В метро он стоял втиснутый между двух мужиков, пахнущих потом и табаком. Один что-то смотрел в телефоне – видео с визжащими блогерами, второй играл в игру с яркими вспышками и звуками выстрелов. Никита попытался сосредоточиться на одной точке – трещине на стекле вагона, – но даже она будто дрожала в ритме этого омерзительного города.
В офисе было как обычно: запах дешёвого кофе, неработающий кондиционер, и коллеги, ставшие чем-то вроде мебели с голосами. Ему не хотелось никого видеть, не хотелось говорить. Он сел за свой стол и просто включил монитор. Серый свет осветил его лицо – тусклый, как уличные фонари после дождя.
Павел зашёл с чашкой кофе, бросил взгляд на него:
– Ты опять как зомби. Что, соседи сверлили ночью?
Никита не сразу понял, что ему говорят.
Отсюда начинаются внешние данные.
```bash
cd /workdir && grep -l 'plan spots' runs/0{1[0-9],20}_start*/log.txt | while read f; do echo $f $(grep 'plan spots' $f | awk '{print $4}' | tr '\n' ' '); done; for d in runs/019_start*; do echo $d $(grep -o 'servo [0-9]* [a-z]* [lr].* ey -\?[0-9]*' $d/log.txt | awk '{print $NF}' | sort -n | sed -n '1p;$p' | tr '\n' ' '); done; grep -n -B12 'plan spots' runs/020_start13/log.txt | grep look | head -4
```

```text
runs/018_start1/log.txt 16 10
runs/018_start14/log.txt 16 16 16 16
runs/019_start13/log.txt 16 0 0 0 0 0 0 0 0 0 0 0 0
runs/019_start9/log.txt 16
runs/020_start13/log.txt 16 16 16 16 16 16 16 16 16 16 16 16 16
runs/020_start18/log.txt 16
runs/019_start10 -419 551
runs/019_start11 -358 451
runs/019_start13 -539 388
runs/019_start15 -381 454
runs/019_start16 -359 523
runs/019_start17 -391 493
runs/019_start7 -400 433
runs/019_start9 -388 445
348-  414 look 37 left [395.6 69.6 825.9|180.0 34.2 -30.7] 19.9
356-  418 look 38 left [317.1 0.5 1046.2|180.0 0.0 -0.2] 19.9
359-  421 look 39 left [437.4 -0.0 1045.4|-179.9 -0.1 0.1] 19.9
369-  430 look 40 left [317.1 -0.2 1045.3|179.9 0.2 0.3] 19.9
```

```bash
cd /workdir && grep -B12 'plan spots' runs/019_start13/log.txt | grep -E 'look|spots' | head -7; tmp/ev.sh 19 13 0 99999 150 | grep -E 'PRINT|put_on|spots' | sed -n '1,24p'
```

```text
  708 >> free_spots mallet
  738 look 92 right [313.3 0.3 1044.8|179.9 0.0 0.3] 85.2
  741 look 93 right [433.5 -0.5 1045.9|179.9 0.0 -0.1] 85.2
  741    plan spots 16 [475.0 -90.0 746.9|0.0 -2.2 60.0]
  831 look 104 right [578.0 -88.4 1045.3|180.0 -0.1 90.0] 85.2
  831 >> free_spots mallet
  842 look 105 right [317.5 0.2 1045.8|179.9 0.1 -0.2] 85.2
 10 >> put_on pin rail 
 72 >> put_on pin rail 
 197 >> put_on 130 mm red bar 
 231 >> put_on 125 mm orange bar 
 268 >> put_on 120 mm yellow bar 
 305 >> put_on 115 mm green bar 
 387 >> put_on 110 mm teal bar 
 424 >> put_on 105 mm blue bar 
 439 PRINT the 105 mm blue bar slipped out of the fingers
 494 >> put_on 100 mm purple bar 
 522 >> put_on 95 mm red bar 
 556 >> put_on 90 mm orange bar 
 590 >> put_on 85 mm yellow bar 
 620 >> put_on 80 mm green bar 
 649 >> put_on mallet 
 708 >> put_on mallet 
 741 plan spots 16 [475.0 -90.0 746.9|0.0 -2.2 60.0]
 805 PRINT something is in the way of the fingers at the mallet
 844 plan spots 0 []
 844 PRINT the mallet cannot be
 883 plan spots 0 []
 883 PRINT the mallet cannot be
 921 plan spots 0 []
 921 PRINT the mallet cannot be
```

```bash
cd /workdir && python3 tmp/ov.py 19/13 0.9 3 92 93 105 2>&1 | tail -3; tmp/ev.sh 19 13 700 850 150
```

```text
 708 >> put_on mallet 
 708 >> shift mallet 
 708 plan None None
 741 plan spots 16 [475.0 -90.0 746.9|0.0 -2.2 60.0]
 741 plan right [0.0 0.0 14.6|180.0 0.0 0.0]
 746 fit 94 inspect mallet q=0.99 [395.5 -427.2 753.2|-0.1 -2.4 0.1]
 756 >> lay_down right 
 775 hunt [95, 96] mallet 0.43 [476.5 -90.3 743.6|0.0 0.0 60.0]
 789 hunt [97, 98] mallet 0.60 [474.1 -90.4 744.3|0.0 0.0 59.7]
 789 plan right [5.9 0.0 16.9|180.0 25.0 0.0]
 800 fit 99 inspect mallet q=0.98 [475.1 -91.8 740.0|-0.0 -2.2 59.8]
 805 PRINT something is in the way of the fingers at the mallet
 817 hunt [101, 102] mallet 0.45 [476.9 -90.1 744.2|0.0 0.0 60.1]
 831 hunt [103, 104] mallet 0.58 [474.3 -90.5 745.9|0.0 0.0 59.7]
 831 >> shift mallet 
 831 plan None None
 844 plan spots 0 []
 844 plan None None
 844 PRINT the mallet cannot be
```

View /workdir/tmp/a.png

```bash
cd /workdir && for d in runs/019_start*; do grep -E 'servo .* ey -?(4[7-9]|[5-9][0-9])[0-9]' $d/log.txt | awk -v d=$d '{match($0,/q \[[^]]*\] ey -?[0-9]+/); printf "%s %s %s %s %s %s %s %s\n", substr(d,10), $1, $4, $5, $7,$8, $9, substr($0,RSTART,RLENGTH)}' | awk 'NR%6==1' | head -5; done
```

Он даже не обернулся, просто кивнул.
– Может, ты попробуешь отпуск взять? – предложил Павел, присаживаясь на край соседнего стола. – Или сгоняй куда-нибудь. Серьёзно, ты выглядишь, как будто вот-вот полезешь на крышу и начнёшь оттуда кричать, что Бог умер.
– Бог умер, – сказал Никита глухо. – А я слишком устал, чтобы кричать.
Павел почесал затылок и тихо выдохнул:
– Ладно. Не парься. Я просто предложил.
Он ушёл, а Никита снова уставился в монитор. Работы было много. И он делал её – механически, точно, с отрешённой сосредоточенностью, как будто не существовал сам, а существовали только курсор, код и таблицы. День шёл, и он не замечал этого. Он ел бутерброд, не чувствуя вкуса, пил кофе, не зная, тёплый он или холодный. Мир сузился до экрана, клавиш и электрического гула ламп.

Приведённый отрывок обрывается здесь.